= Kazu Iijima =

Japanese-American activist

Kazu Iijima (1918 - August 26, 2007) was a Japanese American activist and community organizer who was a co-founder of Asian Americans for Action and the United Asian Communities Center.

Born Kazuko Ikeda in California, she grew up in Oakland, and attended college at UC Berkeley. She encountered Marxist critiques of racism through her older sister and the Young Communist League at Berkeley, and became involved in radical politics. By 1938, Ikeda helped to form the Oakland Nisei Democratic Club to encourage more Niseis to take up radical responses to working class issues and racism. Ikeda was still living and working in the Bay Area when Japanese Americans on the west coast were subjected to incarceration under Executive Order 9066. She was first at Tanforan Assembly Center, and then Topaz concentration camp in Utah. She married Tak Iijima in Utah (he had been drafted into the US Army just before Pearl Harbor), and was released to move to Mississippi with him soon after.
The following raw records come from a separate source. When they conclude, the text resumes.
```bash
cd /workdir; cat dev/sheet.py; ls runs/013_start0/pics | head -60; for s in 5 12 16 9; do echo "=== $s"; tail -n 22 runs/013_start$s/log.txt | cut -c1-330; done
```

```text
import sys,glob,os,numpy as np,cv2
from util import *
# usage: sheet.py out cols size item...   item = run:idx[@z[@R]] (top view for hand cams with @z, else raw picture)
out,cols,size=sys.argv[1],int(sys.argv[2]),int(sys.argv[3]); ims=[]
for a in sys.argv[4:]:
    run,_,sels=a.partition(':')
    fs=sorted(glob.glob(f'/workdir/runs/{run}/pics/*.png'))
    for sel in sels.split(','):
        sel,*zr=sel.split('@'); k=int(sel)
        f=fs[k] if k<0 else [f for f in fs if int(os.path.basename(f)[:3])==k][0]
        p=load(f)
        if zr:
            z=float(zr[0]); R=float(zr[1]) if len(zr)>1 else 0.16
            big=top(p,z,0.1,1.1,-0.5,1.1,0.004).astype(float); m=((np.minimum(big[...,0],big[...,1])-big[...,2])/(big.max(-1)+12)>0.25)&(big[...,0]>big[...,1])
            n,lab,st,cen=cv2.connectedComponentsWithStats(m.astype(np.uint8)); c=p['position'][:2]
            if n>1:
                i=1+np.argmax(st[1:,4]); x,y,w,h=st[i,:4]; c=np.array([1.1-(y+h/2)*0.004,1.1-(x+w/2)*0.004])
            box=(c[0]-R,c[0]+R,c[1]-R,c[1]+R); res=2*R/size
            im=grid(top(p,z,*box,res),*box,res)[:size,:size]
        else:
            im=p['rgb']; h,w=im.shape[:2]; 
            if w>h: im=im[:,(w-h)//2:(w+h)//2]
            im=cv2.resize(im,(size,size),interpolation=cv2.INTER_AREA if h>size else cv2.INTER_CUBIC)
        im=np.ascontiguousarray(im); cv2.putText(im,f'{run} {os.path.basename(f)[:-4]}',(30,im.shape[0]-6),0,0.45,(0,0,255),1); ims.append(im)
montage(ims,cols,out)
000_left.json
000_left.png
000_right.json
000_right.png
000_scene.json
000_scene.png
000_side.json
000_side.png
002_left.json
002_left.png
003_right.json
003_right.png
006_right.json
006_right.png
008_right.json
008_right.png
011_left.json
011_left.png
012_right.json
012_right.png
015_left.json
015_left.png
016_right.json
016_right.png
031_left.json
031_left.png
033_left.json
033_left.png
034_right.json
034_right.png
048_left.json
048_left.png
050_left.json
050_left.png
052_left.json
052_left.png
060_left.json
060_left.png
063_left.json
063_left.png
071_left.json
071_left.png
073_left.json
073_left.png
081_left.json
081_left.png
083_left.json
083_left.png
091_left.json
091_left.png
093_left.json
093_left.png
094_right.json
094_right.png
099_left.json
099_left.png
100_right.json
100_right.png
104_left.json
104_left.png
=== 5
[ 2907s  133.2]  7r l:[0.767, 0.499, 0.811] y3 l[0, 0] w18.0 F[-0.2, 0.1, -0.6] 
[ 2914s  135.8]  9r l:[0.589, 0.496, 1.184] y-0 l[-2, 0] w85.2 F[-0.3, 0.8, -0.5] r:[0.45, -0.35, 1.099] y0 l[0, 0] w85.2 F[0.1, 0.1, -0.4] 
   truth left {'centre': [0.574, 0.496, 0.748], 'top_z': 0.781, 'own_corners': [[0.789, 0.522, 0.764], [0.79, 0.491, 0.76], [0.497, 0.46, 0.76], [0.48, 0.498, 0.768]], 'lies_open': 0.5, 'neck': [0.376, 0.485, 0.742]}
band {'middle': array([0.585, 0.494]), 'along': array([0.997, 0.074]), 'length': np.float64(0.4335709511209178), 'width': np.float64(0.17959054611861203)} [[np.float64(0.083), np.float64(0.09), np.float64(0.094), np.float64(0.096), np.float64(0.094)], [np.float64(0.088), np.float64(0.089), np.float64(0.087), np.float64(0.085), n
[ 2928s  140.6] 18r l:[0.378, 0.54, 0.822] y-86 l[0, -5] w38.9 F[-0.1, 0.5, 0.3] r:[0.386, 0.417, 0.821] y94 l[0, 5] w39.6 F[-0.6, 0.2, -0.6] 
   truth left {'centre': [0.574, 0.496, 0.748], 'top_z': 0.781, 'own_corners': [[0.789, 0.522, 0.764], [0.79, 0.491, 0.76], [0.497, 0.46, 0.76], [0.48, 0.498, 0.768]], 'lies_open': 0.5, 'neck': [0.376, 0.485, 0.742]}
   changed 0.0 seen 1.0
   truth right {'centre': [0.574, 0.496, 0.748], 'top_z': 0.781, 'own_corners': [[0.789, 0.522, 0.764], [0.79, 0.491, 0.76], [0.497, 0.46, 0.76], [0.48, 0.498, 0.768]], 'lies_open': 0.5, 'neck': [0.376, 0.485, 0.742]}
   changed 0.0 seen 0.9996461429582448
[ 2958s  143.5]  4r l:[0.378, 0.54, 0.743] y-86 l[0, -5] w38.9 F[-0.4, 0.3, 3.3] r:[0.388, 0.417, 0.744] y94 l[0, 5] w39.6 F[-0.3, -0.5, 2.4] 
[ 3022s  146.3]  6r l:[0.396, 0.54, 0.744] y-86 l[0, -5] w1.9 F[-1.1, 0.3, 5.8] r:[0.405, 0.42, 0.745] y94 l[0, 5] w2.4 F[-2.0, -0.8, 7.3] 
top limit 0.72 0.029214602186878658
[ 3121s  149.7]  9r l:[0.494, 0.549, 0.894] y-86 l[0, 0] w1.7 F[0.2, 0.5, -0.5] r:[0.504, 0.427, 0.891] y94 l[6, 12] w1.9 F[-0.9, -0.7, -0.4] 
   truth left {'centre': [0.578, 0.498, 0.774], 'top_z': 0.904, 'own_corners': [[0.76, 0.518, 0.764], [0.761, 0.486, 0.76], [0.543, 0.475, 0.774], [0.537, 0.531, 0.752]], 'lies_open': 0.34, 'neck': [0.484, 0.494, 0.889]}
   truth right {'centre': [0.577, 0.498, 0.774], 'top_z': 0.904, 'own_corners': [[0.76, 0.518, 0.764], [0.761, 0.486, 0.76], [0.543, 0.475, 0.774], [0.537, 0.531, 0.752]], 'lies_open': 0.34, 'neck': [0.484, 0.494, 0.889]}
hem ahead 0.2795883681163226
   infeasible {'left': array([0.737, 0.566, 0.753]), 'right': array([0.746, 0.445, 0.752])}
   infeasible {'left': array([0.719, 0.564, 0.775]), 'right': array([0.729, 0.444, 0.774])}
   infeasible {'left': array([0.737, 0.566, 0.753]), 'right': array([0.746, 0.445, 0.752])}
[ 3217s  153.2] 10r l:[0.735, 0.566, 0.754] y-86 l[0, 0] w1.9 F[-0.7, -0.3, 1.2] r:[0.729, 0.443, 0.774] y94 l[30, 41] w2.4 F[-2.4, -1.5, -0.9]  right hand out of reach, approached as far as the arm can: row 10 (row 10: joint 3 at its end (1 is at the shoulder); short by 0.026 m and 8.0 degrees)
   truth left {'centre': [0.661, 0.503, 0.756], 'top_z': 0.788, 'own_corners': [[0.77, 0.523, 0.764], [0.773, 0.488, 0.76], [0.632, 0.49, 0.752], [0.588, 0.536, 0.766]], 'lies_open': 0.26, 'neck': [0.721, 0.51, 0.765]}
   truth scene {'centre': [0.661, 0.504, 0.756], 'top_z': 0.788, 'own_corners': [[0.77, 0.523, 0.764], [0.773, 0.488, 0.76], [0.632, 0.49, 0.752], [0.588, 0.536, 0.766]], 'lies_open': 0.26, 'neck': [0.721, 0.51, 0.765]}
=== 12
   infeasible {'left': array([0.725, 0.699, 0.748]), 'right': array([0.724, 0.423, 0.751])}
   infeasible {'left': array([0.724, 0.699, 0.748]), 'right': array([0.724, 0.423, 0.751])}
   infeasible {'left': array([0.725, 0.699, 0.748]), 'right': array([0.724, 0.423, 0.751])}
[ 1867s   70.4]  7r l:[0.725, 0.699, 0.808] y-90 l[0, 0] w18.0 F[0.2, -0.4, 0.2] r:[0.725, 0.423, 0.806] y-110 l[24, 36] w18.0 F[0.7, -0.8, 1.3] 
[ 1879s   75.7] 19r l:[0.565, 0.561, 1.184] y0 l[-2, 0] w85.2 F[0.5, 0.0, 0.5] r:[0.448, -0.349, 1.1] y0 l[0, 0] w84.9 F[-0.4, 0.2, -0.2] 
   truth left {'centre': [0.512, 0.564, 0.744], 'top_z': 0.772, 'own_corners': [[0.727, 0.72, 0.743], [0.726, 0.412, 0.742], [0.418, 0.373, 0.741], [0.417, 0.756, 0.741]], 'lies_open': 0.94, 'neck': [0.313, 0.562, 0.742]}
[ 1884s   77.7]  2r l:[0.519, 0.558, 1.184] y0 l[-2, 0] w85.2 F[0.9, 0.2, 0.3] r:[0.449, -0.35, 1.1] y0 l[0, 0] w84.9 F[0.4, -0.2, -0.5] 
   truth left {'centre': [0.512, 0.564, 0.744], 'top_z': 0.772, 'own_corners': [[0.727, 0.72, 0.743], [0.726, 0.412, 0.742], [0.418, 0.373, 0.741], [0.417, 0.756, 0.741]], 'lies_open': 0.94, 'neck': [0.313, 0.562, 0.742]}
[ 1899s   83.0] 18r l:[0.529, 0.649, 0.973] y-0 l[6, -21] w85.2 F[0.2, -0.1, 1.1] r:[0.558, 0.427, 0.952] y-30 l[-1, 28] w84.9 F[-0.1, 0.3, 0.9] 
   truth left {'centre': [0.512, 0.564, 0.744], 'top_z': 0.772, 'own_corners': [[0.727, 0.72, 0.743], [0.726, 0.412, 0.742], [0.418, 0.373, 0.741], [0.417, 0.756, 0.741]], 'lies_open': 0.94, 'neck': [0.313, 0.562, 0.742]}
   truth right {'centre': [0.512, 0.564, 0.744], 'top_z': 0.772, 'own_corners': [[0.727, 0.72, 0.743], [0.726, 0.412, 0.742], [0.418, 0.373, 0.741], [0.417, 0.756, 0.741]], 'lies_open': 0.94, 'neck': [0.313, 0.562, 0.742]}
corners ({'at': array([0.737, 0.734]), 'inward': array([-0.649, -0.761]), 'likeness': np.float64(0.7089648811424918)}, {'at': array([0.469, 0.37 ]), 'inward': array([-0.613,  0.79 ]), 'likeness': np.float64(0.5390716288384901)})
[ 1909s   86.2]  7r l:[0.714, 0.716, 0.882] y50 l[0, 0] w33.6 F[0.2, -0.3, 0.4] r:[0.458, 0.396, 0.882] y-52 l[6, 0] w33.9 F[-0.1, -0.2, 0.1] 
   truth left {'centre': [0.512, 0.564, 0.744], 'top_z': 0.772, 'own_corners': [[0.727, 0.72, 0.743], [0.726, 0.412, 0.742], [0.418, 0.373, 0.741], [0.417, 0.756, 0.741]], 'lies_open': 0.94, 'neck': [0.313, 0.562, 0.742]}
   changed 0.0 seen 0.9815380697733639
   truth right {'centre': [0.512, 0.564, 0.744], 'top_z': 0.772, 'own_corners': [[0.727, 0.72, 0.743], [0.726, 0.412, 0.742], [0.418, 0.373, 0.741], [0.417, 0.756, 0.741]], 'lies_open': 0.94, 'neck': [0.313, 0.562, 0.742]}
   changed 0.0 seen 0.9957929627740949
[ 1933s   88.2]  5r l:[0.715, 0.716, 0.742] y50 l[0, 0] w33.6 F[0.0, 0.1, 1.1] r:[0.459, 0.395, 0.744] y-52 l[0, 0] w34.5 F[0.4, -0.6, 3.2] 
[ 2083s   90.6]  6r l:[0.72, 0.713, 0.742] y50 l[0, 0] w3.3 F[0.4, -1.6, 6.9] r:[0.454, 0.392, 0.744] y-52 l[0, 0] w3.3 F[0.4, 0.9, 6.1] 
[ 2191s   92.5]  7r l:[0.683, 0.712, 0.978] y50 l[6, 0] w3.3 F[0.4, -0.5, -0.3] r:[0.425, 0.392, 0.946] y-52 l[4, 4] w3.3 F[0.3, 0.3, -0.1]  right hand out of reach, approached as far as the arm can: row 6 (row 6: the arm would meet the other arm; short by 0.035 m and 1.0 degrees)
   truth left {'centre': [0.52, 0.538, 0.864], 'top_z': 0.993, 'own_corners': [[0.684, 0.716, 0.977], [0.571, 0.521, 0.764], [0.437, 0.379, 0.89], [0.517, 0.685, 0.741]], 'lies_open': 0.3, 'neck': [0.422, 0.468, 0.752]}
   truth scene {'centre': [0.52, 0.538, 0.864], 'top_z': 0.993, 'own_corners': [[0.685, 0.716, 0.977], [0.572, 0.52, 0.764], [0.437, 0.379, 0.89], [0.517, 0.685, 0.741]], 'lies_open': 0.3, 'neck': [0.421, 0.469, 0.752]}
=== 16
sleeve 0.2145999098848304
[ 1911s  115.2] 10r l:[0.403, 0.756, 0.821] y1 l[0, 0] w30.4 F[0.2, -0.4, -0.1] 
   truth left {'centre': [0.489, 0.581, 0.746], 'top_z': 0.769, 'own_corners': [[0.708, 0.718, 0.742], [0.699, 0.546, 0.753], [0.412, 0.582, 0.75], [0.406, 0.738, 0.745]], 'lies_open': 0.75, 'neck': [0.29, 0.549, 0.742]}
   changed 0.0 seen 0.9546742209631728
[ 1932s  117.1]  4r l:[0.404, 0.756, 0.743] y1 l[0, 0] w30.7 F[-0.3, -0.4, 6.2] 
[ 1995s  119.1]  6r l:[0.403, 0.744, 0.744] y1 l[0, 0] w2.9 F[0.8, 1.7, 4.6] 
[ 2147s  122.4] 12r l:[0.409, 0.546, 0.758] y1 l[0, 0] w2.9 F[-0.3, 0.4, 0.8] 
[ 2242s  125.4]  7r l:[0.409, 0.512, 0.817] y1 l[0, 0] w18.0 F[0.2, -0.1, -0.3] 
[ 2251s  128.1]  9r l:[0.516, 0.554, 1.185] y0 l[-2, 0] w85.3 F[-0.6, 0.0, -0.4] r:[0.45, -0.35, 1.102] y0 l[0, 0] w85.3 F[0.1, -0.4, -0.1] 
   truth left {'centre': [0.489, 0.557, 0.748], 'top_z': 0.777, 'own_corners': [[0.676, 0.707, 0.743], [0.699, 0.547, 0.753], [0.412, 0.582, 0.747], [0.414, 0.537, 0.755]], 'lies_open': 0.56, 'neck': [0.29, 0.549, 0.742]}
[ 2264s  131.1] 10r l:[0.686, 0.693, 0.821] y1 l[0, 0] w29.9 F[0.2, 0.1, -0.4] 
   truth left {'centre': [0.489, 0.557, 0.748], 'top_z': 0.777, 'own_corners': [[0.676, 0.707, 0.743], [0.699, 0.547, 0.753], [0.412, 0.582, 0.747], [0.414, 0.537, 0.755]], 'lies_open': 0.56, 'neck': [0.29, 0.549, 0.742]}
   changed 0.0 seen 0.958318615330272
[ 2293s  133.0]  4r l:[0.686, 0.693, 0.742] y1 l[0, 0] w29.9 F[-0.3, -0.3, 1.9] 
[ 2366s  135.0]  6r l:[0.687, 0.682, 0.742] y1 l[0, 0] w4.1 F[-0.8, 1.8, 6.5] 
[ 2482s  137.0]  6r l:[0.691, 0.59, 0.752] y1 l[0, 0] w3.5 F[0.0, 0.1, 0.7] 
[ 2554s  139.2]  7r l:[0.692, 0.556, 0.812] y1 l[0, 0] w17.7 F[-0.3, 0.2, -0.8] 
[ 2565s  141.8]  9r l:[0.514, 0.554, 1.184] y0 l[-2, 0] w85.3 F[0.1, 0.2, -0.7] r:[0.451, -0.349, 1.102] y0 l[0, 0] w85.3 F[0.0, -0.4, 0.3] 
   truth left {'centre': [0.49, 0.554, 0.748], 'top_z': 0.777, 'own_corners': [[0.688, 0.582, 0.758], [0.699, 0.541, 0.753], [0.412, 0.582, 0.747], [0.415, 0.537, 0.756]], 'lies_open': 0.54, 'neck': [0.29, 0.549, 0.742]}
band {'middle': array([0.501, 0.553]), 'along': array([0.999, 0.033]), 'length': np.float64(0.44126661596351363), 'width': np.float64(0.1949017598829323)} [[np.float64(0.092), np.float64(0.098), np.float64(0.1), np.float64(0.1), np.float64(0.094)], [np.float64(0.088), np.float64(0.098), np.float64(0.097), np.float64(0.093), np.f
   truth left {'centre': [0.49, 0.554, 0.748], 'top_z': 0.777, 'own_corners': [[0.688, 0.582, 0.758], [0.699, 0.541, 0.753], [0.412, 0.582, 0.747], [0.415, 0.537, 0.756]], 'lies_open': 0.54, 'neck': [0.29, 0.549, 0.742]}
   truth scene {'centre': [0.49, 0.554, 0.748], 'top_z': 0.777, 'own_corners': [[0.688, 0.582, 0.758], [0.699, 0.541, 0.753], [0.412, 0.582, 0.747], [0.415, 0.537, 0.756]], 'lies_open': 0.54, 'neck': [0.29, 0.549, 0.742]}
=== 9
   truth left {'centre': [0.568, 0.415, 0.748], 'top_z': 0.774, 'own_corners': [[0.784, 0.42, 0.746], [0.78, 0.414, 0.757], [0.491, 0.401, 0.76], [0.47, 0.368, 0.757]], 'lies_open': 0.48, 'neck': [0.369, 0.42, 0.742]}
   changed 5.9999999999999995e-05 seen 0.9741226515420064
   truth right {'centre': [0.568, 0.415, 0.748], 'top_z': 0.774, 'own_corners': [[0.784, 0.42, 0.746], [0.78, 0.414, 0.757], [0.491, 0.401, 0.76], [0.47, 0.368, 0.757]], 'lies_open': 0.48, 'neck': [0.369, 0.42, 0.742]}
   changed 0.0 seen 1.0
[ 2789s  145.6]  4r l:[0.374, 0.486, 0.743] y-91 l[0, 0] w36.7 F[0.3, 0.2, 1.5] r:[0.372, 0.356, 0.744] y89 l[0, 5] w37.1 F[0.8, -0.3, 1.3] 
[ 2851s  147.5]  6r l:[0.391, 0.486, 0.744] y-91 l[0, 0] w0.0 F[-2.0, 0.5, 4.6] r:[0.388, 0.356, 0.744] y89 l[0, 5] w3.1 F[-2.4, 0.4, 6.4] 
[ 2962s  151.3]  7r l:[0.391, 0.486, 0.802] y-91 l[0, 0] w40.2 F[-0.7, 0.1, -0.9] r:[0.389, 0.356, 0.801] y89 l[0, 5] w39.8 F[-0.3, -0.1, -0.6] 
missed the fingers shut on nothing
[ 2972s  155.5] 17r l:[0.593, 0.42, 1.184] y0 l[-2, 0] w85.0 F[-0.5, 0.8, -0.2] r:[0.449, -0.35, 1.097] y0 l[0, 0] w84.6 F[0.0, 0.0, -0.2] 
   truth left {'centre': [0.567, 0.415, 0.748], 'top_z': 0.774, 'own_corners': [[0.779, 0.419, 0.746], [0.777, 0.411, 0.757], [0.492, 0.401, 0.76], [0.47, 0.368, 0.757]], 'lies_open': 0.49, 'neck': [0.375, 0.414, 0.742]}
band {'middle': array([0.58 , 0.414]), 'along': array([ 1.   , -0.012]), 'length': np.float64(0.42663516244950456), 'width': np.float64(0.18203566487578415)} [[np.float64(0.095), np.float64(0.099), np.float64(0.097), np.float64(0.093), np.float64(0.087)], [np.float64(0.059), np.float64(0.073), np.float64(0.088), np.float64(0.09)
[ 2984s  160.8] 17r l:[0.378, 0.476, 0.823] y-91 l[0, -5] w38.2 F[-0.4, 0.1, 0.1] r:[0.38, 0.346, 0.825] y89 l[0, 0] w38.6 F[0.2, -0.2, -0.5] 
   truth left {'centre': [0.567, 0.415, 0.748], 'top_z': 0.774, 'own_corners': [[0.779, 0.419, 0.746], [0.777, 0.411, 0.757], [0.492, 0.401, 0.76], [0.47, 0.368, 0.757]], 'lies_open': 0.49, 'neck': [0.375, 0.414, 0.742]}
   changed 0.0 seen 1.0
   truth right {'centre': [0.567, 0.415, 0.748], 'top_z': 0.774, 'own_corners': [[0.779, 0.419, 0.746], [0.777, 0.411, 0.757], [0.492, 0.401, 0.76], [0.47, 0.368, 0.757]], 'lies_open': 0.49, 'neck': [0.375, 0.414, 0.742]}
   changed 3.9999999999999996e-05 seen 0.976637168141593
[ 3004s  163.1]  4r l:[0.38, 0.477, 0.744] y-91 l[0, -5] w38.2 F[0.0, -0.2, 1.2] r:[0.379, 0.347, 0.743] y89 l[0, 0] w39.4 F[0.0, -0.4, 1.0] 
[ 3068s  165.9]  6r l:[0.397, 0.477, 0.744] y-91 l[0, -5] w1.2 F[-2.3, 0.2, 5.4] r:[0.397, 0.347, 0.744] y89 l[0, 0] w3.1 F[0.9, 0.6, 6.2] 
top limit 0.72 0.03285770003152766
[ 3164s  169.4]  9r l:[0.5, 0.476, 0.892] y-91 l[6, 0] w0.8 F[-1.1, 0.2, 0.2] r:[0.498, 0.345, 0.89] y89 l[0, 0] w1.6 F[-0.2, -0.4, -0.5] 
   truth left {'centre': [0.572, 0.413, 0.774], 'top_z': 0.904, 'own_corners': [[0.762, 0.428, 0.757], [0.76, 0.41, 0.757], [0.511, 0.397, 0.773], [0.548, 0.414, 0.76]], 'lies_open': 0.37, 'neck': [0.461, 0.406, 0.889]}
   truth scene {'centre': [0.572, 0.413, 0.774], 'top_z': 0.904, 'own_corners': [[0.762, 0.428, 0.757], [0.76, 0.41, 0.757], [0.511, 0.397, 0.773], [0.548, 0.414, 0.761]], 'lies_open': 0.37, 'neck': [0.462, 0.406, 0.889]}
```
After the war, the couple settled in New York City, and began to raise a family. Although Iijima joined the Japanese American Committee for Democracy at that time, it wasn't until the late 1960s that she returned to organizing with the founding of Asian Americans for Action. Along with other Japanese American radicals like Yuri Kochiyama and Shizu "Minn" Matsuda, Iijima built the AAA as a platform for opposing the Vietnam War and for nurturing grassroots Asian American solidarity. The organization was notable as the first group to define itself as pan-Asian, multigenerational, and politically progressive. One of the first actions they took after forming in 1969 was to challenge the Japanese American Citizens League to take a stand against the Vietnam War. The group continued to evolve, changing its name in 1976 to Union of Activists to emphasize political struggle rather than identity, and finally breaking up in 1980 over irreconcilable internal differences.